CellSaf is look­ing to Icasa to re­store the BEE con­sor­tium to its orig­i­nal own­er­ship po­si­tion, as well as to set aside the trans­ac­tion and im­pose ap­pro­pri­ate penal­ties.

On Au­gust 30, Icasa is­sued a state­ment ac­knowl­edg­ing that it had re­ceived a no­ti­fi­ca­tion from Cell C re­gard­ing the change of share­hold­ing at the com­pany: “The au­thor­ity has con­sid­ered the no­ti­fi­ca­tion, and the pre­lim­i­nary view is that the Cell C re­cap­i­tal­i­sa­tion trans­ac­tion – on the face of it – trig­gers the pro­vi­sions of sec­tion 13 of the Elec­tronic Com­mu­ni­ca­tions Act of 2015 and ought to have been filed as an ap­pli­ca­tion for change of con­trol of the li­censee.”

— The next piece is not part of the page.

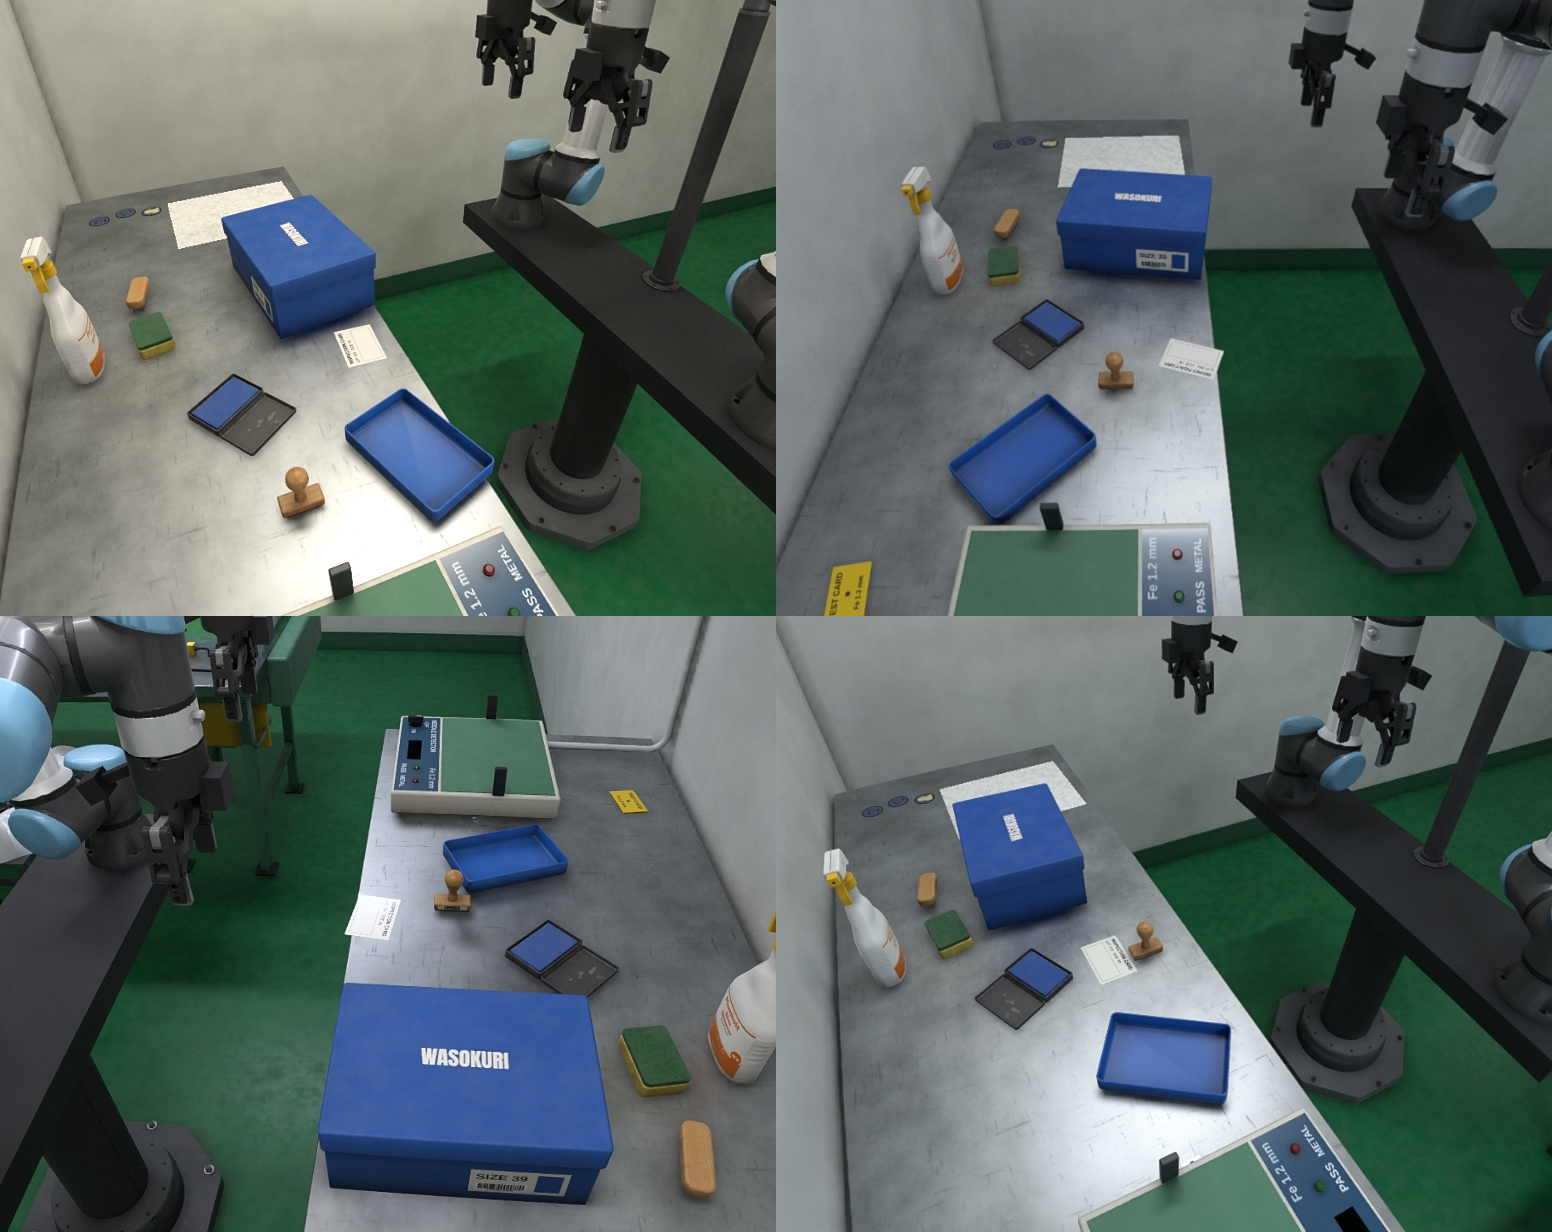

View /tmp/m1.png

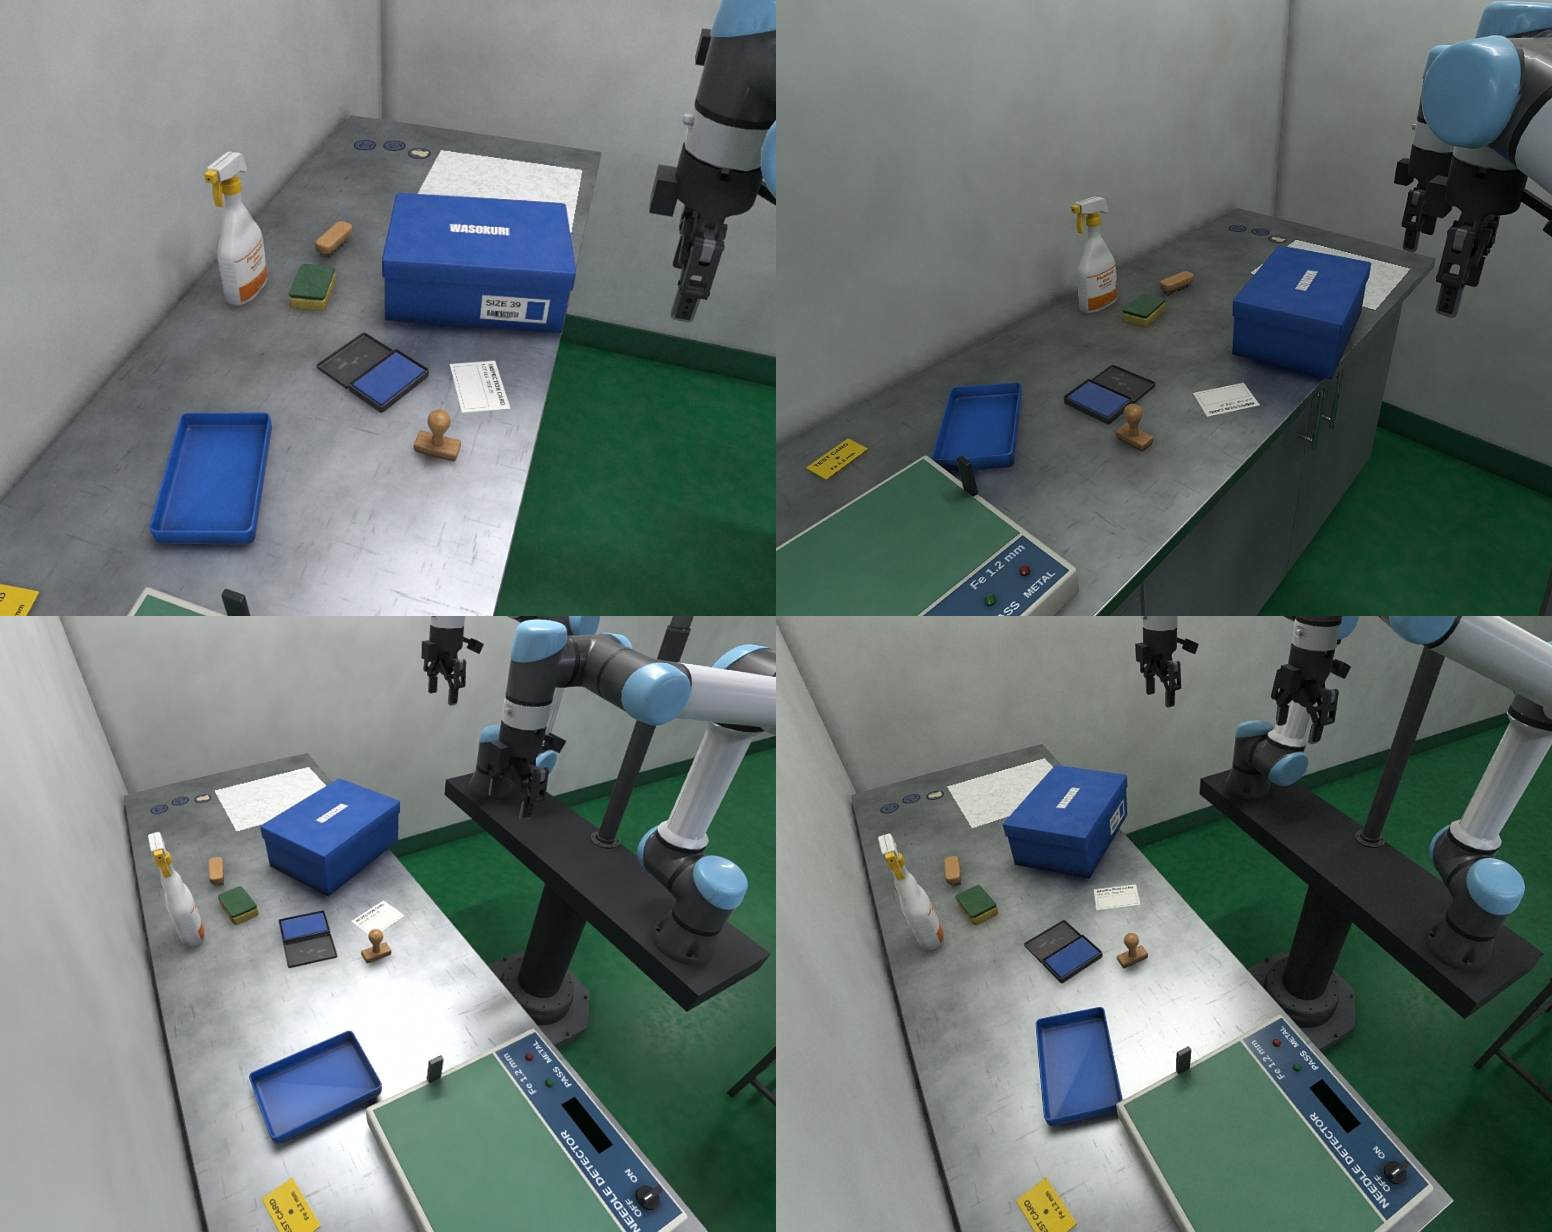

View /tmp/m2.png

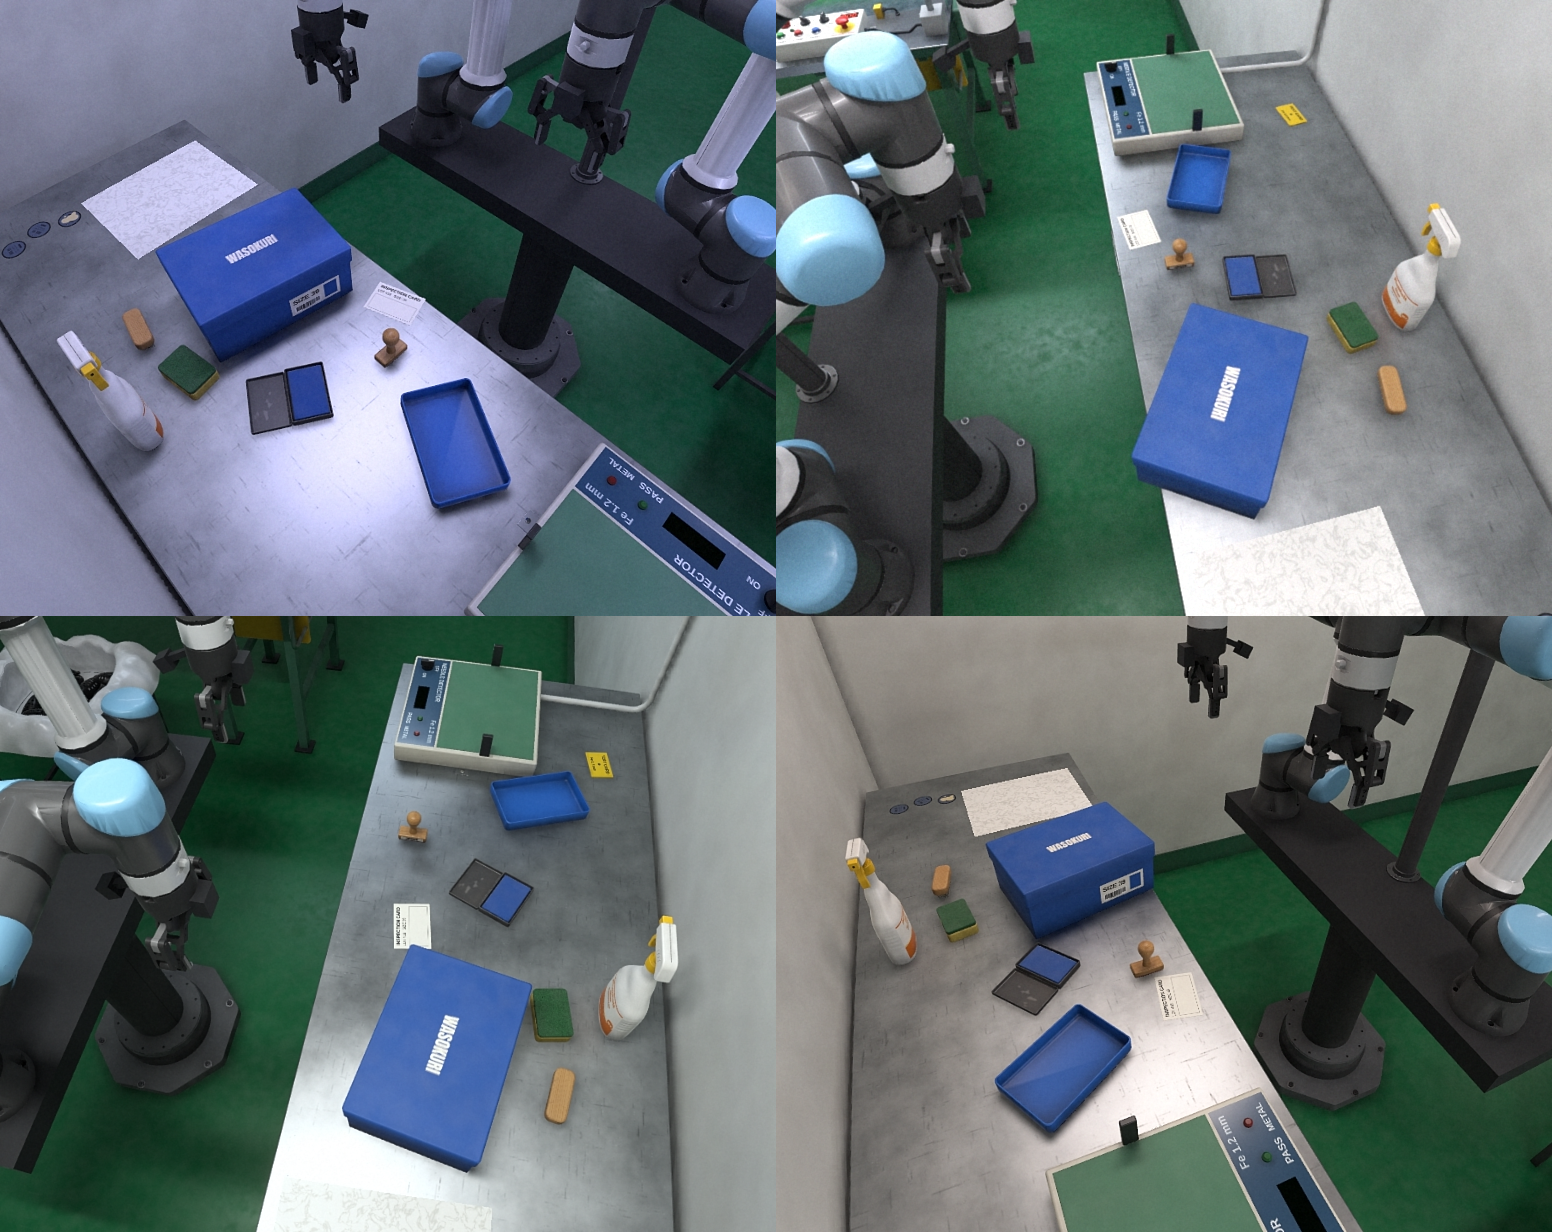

Sipho Ng­wema, head of com­mu­ni­ca­tions at the Com­pe­ti­tion Com­mis­sion, said this week that CellSaf’s com­plaint was still un­der in­ves­ti­ga­tion.

Cell C said, as part of its in­vestor pre­sen­ta­tion, that it had “made the nec­es­sary no­ti­fi­ca­tion to Icasa”.

“Based on many and var­i­ous de­tailed le­gal opin­ions from em­i­nent se­nior coun­sel ob­tained by the par­ties to the re­cap­i­tal­i­sa­tion, Cell C has, in fact, fol­lowed the cor­rect process,” it stated.

“Cell C has now made ex­ten­sive writ­ten and oral sub­mis­sions to Icasa, pro­vid­ing de­tails of the struc­ture and ef­fect of the trans­ac­tion.”

Cell C said the re­cap­i­tal­i­sa­tion deal with Blue La­bel was not a merger within the mean­ing of the Com­pe­ti­tion Act. “Cell C has now made an ex­ten­sive sub­mis­sion to the Com­pe­ti­tion Com­mis­sion to ex­plain the fac­tual and le­gal po­si­tion as to why this is not a no­ti­fi­able merger.”

Turn­ing to CellSaf’s lit­i­ga­tion, filed with the Jo­han­nes­burg High Court in Novem­ber last year, Cell C said that if the mat­ter was heard in court, this would be un­likely to be be­fore 2019.

In re­sponse, Mabuya said Cell C’s state­ment about the 2019 hear­ing showed the de­lay tac­tics be­ing used by the mo­bile op­er­a­tor to keep the case out of court.